In this feature, we’re rounding up live Wishclusive renditions of famed movie theme songs that are sure to give you all the feels.


“Bato Sa Buhangin” by Glaiza De Castro

From “Goyo: Ang Batang Heneral” (2018)



Kay hirap unawain

Bawat damdamin

Pangakong magmahal hanggang libing

Sa langit, may tagpuan din

At doon hihintayin

Itong bato sa buhangin


“Goyo: Ang Batang Heneral,” with Paulo Avelino on the titular role, is the long-awaited sequel to the critically acclaimed “Heneral Luna.” The movie explores the vulnerabilities and inner struggles of Gregorio Del Pilar, one of the youngest generals during the Philippine-American war.


While the message of finding oneself is effectively conveyed by folk-pop act Ben&Ben’s “Susi,” the film’s main theme song, the biopic’s romantic storyline featuring Goyo and Remedios (Gwen Zamora) is equally enriched with the use of Glaiza De Castro’s take on “Bato sa Buhangin.” The hauntingly beautiful revival soundtracks the film’s picturesque ending credits scene, providing a rather redemptive moment after their blossoming love is curtailed by the general’s demise.


“Maybe The Night” by Ben&Ben

From “Exes Baggage” (2018)



Maybe the night holds a little hope for us, dear

Maybe we might want to settle down, just be near

Stay together here


It’s safe to say that Ben&Ben’s music has been a favorite among local film producers during the past year. Apart from “Susi,” their songs “Kathang Isip” and “Ride Home” have also been featured in the indie movies, “The Write Moment” and “Siargao.”

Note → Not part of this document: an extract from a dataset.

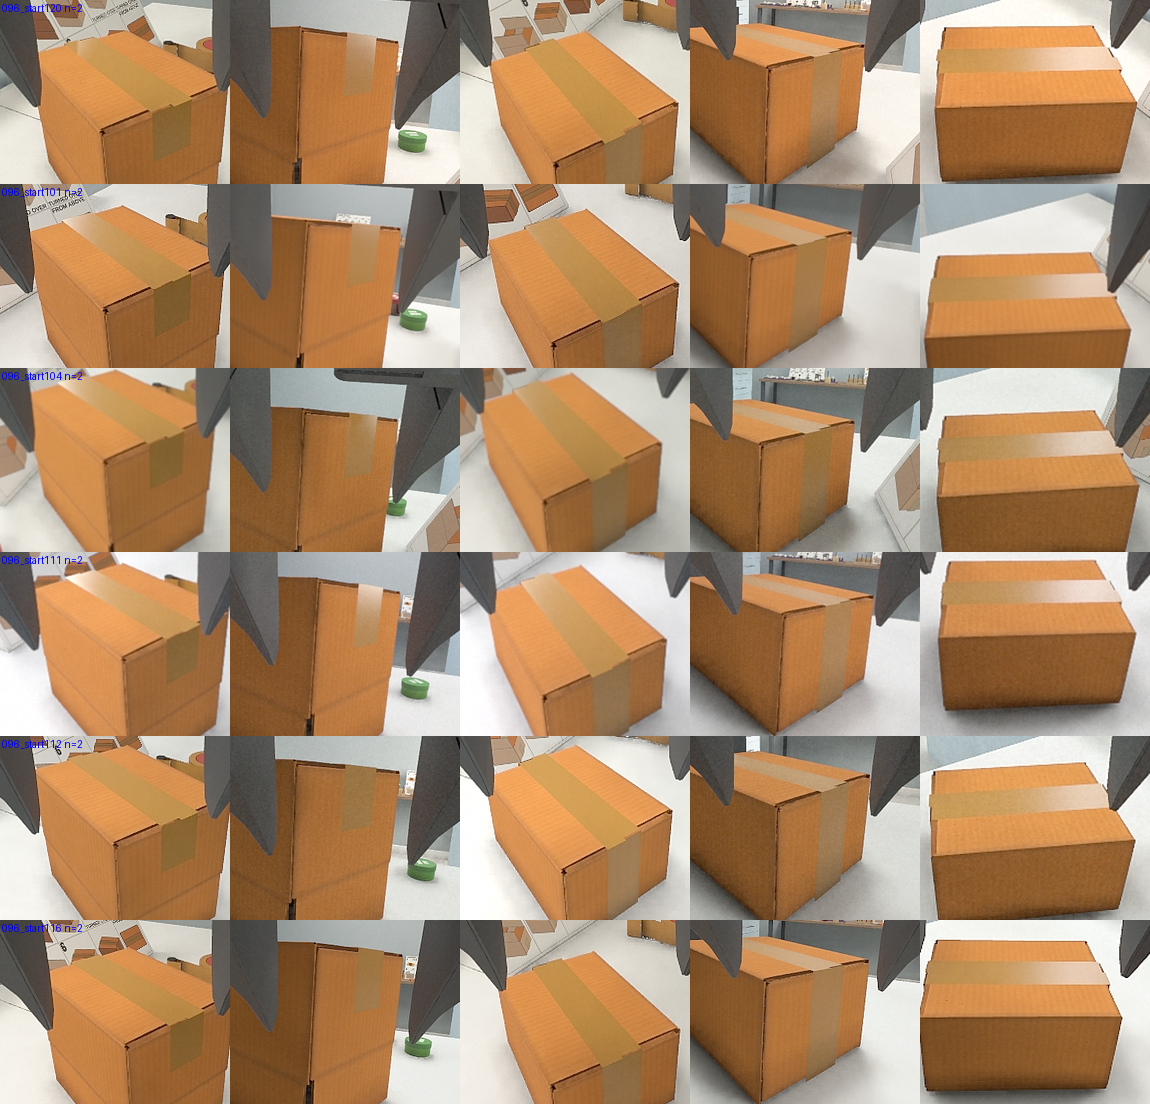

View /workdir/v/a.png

Their 2018 single “Maybe The Night” is the latest addition to their list of hits tapped as movie soundtracks. The heart-swooning track serves as the official theme song of “Exes Baggage,” starring real-life exes Carlo Aquino and Angelica Panganiban. The recently-released box office hit revolves around the lives of two people whose hearts have been scarred by past relationships.


“Di Na Muli” by The Itchyworms

From “Sid & Aya (Not A Love Story)” (2018)



Ang oras kapag hinayaang lumipas

Madarama mo hanggang bukas

Di mababawi muli


Long before “Di Na Muli” was used as the theme song of the Dingdong Dantes and Anne Curtis-starrer “Sid & Aya (Not A Love Story)”, the Itchyworms tune that speaks about loss and regret has already gained success on its own with its first-place win at the 2016 PhilPop Songwriting Festival.


The movie presents a melancholic love story (yes, it’s a love story, despite its parenthetical subtitle screaming otherwise) confined within the limits set by the main characters’ social status. Sid is a power-hungry stockbroker while Aya is a determined working girl juggling three jobs.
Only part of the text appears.